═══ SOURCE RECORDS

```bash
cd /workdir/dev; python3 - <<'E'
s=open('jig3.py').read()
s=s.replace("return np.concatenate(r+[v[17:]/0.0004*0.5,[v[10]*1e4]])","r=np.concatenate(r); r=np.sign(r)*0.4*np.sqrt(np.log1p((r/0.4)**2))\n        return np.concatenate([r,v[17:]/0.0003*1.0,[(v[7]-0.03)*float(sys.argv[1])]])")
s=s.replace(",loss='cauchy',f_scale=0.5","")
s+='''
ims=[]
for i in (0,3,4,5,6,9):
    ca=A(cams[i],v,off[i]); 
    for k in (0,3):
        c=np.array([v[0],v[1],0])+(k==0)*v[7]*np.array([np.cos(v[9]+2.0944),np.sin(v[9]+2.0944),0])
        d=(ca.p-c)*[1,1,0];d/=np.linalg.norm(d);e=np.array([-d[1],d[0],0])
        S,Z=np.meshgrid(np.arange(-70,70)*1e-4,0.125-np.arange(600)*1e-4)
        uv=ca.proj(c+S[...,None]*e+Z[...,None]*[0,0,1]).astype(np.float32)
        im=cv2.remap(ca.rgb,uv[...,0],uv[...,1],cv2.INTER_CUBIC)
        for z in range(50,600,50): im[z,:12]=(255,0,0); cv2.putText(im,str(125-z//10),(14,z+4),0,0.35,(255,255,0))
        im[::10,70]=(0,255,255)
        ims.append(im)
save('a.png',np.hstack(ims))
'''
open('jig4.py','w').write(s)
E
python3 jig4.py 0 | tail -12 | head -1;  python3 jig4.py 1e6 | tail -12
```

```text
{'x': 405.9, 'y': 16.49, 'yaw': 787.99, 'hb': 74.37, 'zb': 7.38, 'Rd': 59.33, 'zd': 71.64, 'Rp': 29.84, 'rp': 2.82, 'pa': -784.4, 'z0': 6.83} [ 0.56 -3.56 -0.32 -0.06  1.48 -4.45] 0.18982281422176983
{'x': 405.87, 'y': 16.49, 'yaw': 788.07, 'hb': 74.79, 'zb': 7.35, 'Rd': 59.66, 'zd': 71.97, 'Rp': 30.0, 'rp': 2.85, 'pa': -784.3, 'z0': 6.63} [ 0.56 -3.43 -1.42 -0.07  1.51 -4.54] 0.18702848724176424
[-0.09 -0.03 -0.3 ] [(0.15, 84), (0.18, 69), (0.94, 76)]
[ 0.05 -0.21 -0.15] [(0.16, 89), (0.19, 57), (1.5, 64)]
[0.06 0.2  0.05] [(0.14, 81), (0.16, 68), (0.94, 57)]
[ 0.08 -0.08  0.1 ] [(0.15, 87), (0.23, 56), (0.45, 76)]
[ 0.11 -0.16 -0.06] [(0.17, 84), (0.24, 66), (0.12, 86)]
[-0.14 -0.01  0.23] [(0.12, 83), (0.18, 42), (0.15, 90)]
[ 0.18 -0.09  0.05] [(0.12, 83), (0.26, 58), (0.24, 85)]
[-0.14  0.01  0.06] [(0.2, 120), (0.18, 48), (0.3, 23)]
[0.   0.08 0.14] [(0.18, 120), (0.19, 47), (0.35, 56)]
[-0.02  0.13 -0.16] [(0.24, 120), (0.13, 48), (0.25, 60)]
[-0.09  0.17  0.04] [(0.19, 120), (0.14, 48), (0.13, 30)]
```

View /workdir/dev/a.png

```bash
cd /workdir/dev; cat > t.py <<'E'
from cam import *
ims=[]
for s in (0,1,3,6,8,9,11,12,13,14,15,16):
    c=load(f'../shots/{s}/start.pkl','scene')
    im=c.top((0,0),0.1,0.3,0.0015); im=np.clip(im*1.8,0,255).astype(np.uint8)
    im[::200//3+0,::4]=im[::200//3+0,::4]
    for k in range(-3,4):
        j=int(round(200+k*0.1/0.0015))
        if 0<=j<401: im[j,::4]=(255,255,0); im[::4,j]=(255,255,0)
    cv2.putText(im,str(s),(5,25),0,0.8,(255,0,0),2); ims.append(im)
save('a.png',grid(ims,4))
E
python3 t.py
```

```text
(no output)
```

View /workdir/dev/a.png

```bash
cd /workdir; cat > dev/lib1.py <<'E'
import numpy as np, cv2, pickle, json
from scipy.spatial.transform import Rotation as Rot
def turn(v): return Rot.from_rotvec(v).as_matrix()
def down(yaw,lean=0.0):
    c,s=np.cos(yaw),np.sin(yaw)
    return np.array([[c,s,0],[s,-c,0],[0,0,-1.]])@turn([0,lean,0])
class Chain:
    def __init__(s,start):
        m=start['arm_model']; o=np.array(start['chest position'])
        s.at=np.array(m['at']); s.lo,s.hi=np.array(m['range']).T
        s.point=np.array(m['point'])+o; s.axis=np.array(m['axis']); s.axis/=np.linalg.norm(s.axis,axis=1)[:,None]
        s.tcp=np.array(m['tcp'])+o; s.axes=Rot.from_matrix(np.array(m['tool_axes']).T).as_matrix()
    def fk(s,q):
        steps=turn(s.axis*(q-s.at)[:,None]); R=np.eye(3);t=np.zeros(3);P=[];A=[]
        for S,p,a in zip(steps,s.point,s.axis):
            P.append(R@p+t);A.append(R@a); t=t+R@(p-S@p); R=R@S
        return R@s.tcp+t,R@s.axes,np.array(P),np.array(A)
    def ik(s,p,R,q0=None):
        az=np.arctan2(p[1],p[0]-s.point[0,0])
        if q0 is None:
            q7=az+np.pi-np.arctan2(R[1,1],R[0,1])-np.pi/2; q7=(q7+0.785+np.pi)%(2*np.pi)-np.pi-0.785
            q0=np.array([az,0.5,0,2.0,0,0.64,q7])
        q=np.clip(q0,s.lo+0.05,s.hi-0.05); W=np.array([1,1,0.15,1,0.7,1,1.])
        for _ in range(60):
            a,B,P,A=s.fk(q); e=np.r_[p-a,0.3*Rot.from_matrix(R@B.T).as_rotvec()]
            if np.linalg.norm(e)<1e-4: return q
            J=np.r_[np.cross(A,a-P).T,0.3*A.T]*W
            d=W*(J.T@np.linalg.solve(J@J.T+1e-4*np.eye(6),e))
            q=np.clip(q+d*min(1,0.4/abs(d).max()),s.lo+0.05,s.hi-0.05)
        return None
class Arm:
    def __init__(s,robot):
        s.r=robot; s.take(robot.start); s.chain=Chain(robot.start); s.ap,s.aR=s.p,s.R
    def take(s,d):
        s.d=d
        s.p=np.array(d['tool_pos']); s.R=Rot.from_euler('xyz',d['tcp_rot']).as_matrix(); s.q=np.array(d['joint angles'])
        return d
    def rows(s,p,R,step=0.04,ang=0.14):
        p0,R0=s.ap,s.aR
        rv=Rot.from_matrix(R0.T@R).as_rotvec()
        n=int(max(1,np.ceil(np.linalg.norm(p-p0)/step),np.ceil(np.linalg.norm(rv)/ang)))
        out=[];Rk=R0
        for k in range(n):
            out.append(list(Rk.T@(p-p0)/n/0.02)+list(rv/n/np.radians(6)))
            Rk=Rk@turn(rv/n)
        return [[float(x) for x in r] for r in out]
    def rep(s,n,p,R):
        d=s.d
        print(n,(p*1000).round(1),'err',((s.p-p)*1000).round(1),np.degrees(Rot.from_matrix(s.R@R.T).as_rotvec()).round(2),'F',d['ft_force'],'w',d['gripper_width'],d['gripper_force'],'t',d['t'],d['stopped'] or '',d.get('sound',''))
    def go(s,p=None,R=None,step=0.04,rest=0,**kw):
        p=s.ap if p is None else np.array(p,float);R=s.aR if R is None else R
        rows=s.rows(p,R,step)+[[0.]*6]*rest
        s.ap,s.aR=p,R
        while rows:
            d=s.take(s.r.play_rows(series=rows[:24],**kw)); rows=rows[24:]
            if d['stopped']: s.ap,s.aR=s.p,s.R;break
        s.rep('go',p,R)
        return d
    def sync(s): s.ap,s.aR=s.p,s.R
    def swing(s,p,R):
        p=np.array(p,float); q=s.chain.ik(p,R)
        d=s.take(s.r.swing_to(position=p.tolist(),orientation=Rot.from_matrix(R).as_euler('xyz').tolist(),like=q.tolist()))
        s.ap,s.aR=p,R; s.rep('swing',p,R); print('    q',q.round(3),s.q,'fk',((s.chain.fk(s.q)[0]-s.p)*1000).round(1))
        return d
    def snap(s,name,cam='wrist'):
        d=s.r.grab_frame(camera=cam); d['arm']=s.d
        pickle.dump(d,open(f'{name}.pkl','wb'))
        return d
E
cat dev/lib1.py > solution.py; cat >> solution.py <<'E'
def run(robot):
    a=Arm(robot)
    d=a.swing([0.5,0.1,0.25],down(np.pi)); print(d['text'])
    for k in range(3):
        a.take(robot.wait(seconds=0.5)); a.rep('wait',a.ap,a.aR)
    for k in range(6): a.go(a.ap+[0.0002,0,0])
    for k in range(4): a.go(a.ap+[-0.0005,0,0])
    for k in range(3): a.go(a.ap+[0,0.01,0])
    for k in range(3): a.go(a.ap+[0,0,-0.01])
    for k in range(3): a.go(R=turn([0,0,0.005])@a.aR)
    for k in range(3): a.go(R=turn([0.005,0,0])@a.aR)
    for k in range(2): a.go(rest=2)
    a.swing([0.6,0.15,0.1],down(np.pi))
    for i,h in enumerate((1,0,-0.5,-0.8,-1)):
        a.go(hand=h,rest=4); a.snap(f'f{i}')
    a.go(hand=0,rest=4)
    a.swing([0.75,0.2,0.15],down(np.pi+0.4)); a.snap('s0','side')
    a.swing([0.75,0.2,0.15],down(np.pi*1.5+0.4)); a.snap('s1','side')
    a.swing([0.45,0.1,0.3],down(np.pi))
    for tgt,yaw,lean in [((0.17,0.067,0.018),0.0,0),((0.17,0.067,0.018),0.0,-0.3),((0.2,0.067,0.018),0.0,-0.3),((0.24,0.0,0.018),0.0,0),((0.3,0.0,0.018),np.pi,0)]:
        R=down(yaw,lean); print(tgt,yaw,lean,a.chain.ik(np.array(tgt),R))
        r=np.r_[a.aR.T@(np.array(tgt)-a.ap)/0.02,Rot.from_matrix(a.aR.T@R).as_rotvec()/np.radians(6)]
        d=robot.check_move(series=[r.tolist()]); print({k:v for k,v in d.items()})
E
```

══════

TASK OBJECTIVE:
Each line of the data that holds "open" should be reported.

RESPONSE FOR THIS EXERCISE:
s=open('jig3.py').read()
open('jig4.py','w').write(s)
        pickle.dump(d,open(f'{name}.pkl','wb'))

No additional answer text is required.